Buddhist road Project Management Software is domestic open source projects management software, built-in demand management, task management, bug pipe
The functions such as reason, defect management, case management, plan publication.The development language that buddhist road software uses is PHP, and database is
MySQL, front end use jQuery as JS frame and some third-party front end extensions.It abdicates road and is absorbed in development project pipe
Reason, but it is not fine enough to test and management.

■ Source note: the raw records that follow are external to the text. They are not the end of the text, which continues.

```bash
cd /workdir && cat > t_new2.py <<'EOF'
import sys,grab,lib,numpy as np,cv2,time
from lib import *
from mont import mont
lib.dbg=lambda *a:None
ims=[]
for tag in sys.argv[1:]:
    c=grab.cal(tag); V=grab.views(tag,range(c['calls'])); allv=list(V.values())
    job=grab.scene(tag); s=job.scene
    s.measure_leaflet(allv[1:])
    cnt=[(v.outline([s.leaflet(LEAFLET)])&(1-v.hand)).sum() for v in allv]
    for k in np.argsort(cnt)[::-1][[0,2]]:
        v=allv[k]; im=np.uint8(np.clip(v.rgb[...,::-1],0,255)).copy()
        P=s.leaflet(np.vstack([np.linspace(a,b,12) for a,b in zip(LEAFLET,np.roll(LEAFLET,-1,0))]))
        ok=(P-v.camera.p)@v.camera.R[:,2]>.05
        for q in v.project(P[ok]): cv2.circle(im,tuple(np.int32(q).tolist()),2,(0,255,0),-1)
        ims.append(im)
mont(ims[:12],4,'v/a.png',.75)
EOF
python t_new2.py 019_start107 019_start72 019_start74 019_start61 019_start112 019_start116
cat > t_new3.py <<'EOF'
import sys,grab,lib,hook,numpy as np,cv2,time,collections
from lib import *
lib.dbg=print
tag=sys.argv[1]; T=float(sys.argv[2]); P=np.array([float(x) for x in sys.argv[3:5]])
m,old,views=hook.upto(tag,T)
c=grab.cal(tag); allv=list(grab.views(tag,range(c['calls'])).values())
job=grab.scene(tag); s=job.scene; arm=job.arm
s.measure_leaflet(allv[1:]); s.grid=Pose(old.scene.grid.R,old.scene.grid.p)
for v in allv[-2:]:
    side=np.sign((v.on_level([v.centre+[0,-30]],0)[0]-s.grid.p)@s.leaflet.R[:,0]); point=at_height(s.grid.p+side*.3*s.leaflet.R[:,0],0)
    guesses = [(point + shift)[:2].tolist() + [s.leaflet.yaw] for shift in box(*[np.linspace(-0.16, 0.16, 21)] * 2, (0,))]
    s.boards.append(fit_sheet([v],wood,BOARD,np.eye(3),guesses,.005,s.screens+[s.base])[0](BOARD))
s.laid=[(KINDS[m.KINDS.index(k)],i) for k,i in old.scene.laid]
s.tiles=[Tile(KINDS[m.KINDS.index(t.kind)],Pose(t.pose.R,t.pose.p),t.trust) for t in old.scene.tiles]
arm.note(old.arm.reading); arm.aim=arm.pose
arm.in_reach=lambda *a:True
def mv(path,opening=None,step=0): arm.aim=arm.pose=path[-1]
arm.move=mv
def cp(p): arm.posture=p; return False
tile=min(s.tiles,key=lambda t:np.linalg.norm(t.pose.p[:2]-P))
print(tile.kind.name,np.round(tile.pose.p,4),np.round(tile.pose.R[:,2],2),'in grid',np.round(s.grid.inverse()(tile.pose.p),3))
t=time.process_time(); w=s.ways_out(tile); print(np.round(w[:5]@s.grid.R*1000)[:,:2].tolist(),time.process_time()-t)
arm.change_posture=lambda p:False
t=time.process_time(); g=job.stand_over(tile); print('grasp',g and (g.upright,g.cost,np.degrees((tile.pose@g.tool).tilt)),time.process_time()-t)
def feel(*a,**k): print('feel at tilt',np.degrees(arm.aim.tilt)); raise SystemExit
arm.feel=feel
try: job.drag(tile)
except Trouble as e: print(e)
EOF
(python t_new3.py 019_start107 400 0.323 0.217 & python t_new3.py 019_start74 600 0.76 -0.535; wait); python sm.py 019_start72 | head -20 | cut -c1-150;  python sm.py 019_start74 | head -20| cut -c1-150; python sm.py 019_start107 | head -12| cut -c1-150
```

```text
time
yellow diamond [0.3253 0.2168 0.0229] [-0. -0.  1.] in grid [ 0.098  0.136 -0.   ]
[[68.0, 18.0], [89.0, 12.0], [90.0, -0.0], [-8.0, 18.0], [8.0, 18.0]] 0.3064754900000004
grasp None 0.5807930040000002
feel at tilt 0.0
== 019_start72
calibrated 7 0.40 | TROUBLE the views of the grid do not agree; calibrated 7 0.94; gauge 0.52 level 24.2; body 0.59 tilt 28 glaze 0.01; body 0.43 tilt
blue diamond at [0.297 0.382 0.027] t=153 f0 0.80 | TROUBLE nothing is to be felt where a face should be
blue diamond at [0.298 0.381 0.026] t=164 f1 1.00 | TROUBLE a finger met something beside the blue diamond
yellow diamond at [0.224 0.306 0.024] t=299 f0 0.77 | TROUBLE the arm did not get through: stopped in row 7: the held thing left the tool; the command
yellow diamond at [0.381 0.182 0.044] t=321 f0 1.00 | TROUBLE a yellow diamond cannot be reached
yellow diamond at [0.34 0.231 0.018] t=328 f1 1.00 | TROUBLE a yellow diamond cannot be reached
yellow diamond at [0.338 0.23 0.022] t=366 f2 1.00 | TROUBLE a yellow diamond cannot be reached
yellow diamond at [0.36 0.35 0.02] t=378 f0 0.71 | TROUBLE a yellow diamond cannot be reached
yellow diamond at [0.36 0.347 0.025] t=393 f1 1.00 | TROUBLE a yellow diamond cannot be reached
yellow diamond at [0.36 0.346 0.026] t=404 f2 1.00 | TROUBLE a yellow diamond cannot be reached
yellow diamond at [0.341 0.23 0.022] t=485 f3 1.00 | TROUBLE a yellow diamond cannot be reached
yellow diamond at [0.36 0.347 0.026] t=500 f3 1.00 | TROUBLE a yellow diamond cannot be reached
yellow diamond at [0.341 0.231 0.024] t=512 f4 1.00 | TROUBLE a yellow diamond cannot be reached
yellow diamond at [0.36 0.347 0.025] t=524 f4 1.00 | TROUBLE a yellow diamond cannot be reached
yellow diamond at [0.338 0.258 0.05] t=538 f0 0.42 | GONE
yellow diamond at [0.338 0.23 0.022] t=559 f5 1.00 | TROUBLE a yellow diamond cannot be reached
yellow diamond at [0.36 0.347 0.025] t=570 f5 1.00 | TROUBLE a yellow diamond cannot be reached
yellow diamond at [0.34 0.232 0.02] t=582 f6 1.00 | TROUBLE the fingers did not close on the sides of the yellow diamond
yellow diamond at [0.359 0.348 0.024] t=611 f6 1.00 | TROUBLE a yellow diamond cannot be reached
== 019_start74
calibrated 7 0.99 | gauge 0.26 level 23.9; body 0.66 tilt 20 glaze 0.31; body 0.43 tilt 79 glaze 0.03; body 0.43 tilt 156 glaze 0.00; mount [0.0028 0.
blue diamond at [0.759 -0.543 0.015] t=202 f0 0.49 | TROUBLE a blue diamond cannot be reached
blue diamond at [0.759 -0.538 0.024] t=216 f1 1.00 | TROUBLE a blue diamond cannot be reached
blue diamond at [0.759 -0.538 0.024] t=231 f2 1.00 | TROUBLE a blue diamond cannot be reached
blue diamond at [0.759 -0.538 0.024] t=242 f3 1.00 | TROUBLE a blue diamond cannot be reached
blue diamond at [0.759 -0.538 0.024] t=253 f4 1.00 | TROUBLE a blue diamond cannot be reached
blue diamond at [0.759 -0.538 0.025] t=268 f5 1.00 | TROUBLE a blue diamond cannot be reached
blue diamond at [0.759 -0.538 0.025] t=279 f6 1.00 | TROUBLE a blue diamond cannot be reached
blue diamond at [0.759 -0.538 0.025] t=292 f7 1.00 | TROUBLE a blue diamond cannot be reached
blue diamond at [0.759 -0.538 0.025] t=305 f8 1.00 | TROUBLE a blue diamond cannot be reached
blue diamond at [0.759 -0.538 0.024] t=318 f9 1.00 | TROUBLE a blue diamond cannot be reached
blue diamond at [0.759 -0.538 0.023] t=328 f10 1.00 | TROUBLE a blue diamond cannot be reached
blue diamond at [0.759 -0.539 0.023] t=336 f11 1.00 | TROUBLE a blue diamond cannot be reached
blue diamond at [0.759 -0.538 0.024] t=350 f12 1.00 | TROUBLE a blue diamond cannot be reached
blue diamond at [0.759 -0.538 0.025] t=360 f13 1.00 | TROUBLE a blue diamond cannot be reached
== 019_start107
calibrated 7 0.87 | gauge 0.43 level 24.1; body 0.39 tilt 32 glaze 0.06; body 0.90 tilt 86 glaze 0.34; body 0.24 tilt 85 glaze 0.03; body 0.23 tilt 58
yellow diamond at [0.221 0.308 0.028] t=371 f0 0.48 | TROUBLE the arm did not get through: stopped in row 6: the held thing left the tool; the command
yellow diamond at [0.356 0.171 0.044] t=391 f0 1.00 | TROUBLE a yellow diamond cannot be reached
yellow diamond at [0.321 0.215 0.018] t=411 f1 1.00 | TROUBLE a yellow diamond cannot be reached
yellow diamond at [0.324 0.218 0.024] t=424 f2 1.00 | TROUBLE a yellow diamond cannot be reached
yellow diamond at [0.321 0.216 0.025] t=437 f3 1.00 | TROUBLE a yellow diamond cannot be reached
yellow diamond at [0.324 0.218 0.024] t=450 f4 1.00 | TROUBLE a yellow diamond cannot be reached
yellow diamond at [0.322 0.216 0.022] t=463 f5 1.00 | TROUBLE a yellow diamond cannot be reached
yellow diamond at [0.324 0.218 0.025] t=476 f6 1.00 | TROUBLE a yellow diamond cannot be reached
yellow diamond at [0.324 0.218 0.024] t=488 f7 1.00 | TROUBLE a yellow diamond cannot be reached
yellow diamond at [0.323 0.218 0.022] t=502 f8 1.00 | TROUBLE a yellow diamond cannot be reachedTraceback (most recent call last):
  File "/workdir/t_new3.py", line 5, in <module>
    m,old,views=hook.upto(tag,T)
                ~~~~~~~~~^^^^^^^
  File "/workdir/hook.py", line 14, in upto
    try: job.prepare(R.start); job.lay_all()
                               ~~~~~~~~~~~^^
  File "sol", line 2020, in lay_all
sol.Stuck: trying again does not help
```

Therefore current supervision test software, can not be from test assessment, test plan, testing requirement analysis, test design, survey
Try the entire Life Cycle of executions, the coverage tests such as defect management, especially test design module, integrate or realize test case certainly
Dynamic design, rather than just hand-designed use-case.
Summary of the invention
According to technical problem set forth above, and provide a kind of full lifecycle testing based on a variety of Quality Control Models
Manage platform.The present invention relates to a kind of, and the full lifecycle testing based on a variety of Quality Control Models manages platform, includes at least:
The management of appraising module of electronization evaluation is analyzed according to the scale, function and complexity of system under test (SUT) and is assessed, root
Be calculated the test evaluation module of workload, according to the assessment result of the test evaluation module according to the empirical value of setting
Scenario test it is newly-increased, delete, the test plan module of modification, the testing requirement module for analyzing testing requirement, manual/auto set
Count test case test design module, execute it is described test design module design after example on probation testing execution module,
Defect is generated when the testing execution module executes and optimizes the defect management module of defect, based on Compertz mould
The failure prediction module of the bug prediction model of type, the testing journal sheet's module and project pipe that testing journal sheet is exported after being finished
Manage module.
Further, the test evaluation module amount of calculation includes at least following steps:
S11: standard is calculated according to current block/function system type/functional characteristics and function type and executes round;
If system type/the functional characteristics is unmodified, the standard executes round=1;Otherwise standard executes round=2;
S12: setting plan executes round and is equal to standard execution round;
S13: test system is obtained from default assessment parameter according to the genealogical classification of the current block/function and complexity
Number;
S14: system is obtained from the default assessment parameter according to the genealogical classification of the current block/function and complexity
Number 1;
S15: round is executed according to the genealogical classification of the current block/function and the plan and obtains coefficient 2;
If the plan executes round ≠ 1 and genealogical classification ≠ A class, the coefficient 2=of test execution ((hold 1+ by plan
Row round -1) * 0.75), plan to hold described in round=1 and genealogical classification=A, the coefficient 2=of test execution if plan executes
Row round;The A class is transaction and infrastructure component class;
S16: when executing round=1, test design efforts would=estimate with number of cases/test design coefficient is estimated;When
When executing round > 1, test execution workload=coefficient 1* coefficient 2 is estimated;
The workload=demand analysis+estimates workload+data configuration workload+test execution of estimating and works
Amount.
Further, the Automated Design use-case input parameter mainly includes the input parameter and parameter of test function point
Enumerated value;The parameter enumerated value includes: positive value and reverse value;
The Automated Design use-case at least also comprises the steps of:
S21: carrying out parameter number conjunction by cartesian product mode, handles the parameter value of complete combination, obtains new parameter;
S22: the combining parameter values of the new parameter and the complete combination remove according to preset constraint condition and do not meet
Then remaining each parameter is grouped by the data of the constraint condition according to combination parameter N;
S23: repeated data is removed by multilayer circulation, obtains combining parameter values.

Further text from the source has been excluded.